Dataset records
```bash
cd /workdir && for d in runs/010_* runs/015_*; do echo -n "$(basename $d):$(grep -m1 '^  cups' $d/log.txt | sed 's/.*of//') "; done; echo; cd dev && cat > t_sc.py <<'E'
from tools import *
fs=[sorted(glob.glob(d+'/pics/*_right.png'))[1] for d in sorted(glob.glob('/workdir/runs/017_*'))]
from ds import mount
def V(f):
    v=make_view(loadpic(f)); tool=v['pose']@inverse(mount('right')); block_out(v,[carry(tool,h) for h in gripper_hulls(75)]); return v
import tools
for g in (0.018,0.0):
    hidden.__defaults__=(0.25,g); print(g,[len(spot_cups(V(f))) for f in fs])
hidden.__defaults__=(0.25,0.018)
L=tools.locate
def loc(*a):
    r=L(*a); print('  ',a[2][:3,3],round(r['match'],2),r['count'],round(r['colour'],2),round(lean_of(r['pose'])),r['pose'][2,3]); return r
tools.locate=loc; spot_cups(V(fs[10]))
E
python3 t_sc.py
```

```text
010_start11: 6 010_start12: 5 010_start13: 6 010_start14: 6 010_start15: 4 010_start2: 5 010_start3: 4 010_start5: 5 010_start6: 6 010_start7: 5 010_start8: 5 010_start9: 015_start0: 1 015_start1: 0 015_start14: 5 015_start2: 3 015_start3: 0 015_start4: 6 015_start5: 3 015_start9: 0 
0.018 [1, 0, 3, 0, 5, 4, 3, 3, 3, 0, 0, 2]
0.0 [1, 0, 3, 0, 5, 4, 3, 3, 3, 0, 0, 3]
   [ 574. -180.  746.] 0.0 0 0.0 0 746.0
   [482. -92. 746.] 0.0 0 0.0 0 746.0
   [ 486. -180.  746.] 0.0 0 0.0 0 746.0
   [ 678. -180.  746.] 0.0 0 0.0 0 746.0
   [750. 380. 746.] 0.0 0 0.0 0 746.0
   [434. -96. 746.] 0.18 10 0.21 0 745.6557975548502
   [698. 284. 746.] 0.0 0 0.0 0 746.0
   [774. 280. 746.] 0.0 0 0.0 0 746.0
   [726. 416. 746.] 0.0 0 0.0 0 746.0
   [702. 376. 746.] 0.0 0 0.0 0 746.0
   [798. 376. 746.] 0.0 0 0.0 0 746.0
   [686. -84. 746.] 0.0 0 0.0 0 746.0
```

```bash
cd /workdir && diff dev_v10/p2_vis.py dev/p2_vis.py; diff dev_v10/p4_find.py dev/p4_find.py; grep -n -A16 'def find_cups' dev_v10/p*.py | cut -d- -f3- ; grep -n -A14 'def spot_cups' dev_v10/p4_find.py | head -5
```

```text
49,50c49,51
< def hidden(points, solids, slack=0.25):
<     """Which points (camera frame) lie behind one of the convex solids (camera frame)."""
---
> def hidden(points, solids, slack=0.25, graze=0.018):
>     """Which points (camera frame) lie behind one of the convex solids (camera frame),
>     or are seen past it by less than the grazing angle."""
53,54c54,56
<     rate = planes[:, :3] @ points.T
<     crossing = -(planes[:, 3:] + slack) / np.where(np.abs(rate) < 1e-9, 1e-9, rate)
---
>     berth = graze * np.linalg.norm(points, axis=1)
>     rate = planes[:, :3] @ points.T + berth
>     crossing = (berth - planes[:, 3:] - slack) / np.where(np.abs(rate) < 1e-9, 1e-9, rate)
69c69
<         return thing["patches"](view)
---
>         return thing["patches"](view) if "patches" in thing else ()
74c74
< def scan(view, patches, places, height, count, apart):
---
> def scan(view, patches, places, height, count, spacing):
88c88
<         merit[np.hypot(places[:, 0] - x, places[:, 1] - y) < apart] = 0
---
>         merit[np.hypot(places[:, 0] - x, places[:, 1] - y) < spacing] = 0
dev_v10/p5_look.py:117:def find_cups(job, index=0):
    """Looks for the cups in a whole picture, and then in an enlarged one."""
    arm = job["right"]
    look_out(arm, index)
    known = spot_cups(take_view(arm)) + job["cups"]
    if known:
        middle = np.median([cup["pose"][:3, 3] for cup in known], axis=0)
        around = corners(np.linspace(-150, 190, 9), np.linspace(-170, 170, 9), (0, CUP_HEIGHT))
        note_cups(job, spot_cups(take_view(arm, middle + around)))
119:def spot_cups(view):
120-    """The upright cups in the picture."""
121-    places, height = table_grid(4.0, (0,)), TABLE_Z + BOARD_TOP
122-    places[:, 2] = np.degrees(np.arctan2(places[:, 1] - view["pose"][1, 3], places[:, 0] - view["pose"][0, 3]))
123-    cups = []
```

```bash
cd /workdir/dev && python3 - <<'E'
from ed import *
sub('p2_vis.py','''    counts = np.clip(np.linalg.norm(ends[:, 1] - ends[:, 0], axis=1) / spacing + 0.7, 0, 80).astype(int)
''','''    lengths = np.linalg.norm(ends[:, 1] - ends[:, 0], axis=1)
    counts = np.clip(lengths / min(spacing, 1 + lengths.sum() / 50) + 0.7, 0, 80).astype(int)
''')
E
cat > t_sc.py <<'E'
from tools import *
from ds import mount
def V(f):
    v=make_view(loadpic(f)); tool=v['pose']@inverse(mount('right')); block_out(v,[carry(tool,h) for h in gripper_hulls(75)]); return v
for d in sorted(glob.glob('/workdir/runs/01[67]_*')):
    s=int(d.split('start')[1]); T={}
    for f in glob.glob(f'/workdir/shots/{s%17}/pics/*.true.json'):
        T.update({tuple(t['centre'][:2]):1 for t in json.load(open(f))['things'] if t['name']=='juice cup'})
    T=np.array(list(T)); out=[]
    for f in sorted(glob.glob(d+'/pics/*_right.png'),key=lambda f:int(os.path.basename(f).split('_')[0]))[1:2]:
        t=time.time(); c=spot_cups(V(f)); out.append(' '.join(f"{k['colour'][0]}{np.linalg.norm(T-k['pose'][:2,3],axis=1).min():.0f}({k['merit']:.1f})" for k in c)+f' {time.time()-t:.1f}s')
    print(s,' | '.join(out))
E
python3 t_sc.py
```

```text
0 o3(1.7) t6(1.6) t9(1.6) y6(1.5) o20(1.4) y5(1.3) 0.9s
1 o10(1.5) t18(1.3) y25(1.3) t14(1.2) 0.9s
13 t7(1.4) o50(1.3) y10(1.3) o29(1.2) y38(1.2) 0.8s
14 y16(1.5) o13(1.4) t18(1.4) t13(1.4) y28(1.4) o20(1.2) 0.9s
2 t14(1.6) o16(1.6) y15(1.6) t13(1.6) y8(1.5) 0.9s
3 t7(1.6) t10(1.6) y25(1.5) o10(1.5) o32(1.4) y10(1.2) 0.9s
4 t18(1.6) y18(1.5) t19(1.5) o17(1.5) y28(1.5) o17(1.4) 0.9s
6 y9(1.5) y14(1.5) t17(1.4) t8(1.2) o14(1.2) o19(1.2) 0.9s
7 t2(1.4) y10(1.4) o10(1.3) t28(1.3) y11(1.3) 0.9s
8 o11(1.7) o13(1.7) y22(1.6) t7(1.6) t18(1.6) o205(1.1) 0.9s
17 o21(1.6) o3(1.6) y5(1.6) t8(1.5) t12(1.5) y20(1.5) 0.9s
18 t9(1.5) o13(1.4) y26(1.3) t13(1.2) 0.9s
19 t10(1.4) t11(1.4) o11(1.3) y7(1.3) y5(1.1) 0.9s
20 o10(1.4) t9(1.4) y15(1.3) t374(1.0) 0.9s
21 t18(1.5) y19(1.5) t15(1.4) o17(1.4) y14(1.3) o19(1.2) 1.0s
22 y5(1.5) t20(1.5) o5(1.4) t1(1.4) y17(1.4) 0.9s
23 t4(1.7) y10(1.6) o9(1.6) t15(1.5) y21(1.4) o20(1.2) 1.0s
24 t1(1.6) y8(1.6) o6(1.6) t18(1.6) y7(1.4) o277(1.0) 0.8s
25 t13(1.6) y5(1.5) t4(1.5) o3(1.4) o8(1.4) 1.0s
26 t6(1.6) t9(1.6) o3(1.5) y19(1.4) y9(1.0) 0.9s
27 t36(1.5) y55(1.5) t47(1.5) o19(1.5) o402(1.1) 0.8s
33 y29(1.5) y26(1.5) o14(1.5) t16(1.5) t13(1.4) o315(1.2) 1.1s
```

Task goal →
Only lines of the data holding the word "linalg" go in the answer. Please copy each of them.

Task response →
>     berth = graze * np.linalg.norm(points, axis=1)
sub('p2_vis.py','''    counts = np.clip(np.linalg.norm(ends[:, 1] - ends[:, 0], axis=1) / spacing + 0.7, 0, 80).astype(int)
''','''    lengths = np.linalg.norm(ends[:, 1] - ends[:, 0], axis=1)
        t=time.time(); c=spot_cups(V(f)); out.append(' '.join(f"{k['colour'][0]}{np.linalg.norm(T-k['pose'][:2,3],axis=1).min():.0f}({k['merit']:.1f})" for k in c)+f' {time.time()-t:.1f}s')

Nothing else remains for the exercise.